If you were a liberal atheist, or any religion besides Christian (especially Mormon), and did not have children who played soccer or football, would you feel welcome here?

"Tempe people tend to be liberal, due to the university's influence. It was the first Valley city to have a gay mayor. Democratic presidential candidates often hold rallies in Tempe. Organic grocery stores are popular," p. 145.

When did ASU become a "liberal" college? Are Republicans tolerated in Tempe?

"Chandler's residents tend to be young (median age 30). Thanks to the thousands of high-tech jobs in the city, they're also well-off. The average household income is $71,456, higher than wealthy Scottsdale's median income of $62,000. The typical resident is employed, pretty well-paid, with a couple of kids, owns their own home and is community-involved, and likes to have a lot of fun. Chandler folks are active outdoors. There are a lot of horse properties down south, Harleys abound on weekends, and sports are popular. A Chandler executive is much more likely to take his big boat to Lake Powell or Havasu than to play golf. Demographics follow the rest of the state - it's mostly Anglo, with the next largest group Hispanic - with one exception. Chandler has a comparatively large Asian population. A Chinese Cultural Center was built at Ray and Alma School Roads. Foreigners on multi-year work visas live and buy homes in Chandler," pp. 134-135.

If you did not have children, did not want to participate in the community, and could not afford a horse, a Harley, or a big boat, would you feel welcome here? If you were a foreigner on a multi-year visa, do you think there is anyplace else that would welcome you, once you found out this is where people like you live?

The book contained many more outrageous examples of bias, but these were some that stood out to me.

Class discussion: Are these descriptions legal according to current Fair Housing laws? Why do you think nobody ever got into trouble for publishing this book? What could happen to you if you quoted a discriminatory statement from this book in your own listings, signs, or flyers?

Stick to the Features of the Property

Class discussion: To avoid going afoul of the Fair Housing laws, which of the following descriptions would you avoid? Which would be perfectly acceptable? (All of these are from the book, Where to Live in Phoenix.)

Arcadia - "The traditional Arcadia home is a four or five bedroom 1950s or 1960s ranch surrounded by citrus trees. Swimming pools, old-growth landscaping, and enormous lots are the norm," pp. 63-64. [How big is enormous?]

Encanto-Palmcroft - "Spanish Colonial Revival and Mediterranean Revival mansions dominate the area," p. 52.

East Phoenix - "Golf course estates and 3,000 square-foot plus showplaces sit on desert ridges and astride horse properties," p. 60.

West Mesa - "Mesa Grande homes and townhouses range from the early 1950s to the 1970s. Solidly-built post-war ranches with mature landscaping are a great value," p. 110. [How great is great?]

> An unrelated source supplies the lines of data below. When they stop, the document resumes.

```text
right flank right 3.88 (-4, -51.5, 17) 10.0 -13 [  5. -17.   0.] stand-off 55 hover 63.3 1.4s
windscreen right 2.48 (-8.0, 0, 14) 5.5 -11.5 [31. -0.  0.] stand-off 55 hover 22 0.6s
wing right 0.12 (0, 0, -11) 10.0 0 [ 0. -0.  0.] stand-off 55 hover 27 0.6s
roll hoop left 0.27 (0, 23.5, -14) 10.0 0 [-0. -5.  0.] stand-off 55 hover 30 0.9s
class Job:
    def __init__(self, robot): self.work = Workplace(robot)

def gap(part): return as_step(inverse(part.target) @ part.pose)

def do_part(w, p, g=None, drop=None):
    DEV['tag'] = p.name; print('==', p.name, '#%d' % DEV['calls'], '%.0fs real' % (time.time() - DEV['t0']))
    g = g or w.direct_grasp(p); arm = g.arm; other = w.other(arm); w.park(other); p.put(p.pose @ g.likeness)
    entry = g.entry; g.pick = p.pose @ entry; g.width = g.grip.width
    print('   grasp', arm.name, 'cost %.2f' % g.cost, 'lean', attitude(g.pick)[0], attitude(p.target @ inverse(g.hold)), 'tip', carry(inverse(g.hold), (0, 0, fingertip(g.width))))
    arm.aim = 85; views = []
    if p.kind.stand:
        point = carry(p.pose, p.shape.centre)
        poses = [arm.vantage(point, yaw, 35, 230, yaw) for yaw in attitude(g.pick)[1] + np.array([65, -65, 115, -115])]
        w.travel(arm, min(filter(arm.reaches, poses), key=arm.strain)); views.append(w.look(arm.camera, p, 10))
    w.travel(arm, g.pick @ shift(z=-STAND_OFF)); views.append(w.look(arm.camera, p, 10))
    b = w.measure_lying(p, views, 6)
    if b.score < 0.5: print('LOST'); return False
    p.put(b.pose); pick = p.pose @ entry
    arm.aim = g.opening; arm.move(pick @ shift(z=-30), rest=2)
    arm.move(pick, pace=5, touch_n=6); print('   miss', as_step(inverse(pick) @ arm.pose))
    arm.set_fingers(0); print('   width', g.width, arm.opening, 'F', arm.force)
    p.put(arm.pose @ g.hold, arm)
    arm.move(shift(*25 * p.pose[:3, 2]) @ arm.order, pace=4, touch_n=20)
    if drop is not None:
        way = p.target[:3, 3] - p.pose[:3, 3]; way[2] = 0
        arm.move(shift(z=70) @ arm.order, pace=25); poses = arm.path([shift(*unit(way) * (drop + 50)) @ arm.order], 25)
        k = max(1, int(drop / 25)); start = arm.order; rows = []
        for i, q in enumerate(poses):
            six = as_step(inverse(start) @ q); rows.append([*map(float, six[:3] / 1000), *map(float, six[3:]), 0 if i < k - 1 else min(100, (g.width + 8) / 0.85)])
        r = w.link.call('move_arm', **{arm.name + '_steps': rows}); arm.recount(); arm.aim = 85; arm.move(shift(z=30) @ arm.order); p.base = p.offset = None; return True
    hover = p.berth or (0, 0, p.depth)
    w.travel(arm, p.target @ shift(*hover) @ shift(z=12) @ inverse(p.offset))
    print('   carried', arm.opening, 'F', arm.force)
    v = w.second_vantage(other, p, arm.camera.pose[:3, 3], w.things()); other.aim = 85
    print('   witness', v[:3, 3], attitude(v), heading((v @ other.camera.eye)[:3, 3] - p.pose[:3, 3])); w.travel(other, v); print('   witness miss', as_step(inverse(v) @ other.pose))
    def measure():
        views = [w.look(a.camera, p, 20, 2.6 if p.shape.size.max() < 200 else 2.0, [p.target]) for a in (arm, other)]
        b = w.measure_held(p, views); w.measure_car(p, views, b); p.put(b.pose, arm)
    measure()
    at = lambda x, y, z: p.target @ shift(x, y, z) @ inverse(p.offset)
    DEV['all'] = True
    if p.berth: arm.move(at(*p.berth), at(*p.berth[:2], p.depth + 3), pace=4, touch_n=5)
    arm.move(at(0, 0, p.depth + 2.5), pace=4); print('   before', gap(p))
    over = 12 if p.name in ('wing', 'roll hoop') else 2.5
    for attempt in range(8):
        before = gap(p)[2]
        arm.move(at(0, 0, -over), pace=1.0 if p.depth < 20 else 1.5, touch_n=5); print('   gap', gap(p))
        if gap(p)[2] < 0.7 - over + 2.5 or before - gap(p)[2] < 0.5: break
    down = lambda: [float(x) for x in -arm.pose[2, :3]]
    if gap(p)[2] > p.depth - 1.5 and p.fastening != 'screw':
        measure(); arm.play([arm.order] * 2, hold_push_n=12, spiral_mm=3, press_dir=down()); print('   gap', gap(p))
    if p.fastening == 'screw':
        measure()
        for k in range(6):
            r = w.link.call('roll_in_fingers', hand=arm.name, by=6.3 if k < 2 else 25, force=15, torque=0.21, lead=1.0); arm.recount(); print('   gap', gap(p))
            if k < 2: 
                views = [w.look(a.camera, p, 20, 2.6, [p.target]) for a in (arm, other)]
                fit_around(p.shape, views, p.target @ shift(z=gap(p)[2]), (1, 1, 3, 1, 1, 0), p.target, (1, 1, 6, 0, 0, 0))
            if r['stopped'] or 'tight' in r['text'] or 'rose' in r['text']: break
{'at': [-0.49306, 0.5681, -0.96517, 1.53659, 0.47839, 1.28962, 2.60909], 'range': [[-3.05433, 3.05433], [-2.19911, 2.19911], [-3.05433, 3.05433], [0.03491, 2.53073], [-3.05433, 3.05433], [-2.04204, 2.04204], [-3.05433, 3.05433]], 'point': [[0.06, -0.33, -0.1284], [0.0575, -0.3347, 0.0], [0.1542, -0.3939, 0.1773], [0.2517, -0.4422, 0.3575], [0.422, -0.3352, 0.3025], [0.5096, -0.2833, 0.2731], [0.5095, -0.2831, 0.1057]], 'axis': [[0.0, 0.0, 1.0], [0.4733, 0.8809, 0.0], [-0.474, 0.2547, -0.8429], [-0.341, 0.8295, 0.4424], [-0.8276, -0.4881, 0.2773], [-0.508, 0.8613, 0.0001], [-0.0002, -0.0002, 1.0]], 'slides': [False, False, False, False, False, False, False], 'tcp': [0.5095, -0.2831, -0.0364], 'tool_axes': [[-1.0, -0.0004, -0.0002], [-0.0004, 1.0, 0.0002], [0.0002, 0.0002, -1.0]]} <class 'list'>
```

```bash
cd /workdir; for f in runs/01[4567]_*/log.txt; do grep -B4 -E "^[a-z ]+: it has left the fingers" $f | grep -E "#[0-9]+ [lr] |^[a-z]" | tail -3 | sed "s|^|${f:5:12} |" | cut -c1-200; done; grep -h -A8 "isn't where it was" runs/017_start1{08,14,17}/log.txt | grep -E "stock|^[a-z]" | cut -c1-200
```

Central Scottsdale - "McCormick Ranch, a former cattle and horse ranch, was the city's first master-planned community. It's very green with mature trees, lawns, and tropical palms and sports 130 acres of man-made lakes for sailing and fishing, together with two 18-hole golf courses," p. 117. [Does "very" enhance how green it is?]

North Scottsdale - "Santa Fe contemporary is a popular architectural style, with its clean, timeless desert lines," p. 121.

Gilbert - "There is a wide variety of stucco-and-tile with big living rooms and garages, but stucco-and-tile is your only choice," p. 139.

Tempe - "South of the university, are frame, stucco, and block homes built in the 1960s and 1970s. Most of these neighborhoods are a mixed bag, at best," p. 145. [What do they mean by "mixed bag"?]

Chandler - "Chandler homes are stucco-and-tile of varying degrees. Most have swimming pools and attractive desert landscaping, but do not expect aesthetically significant architecture," p. 135. [Let the buyer decide. Some people love stucco and tile homes.]

West Phoenix - "Big clean brick ranches with clipped lawns, oleander hedges, and swimming pools, Art Moderne bungalows and English Cottage styles," pp. 71-72. [How big is big? How clean is clean?]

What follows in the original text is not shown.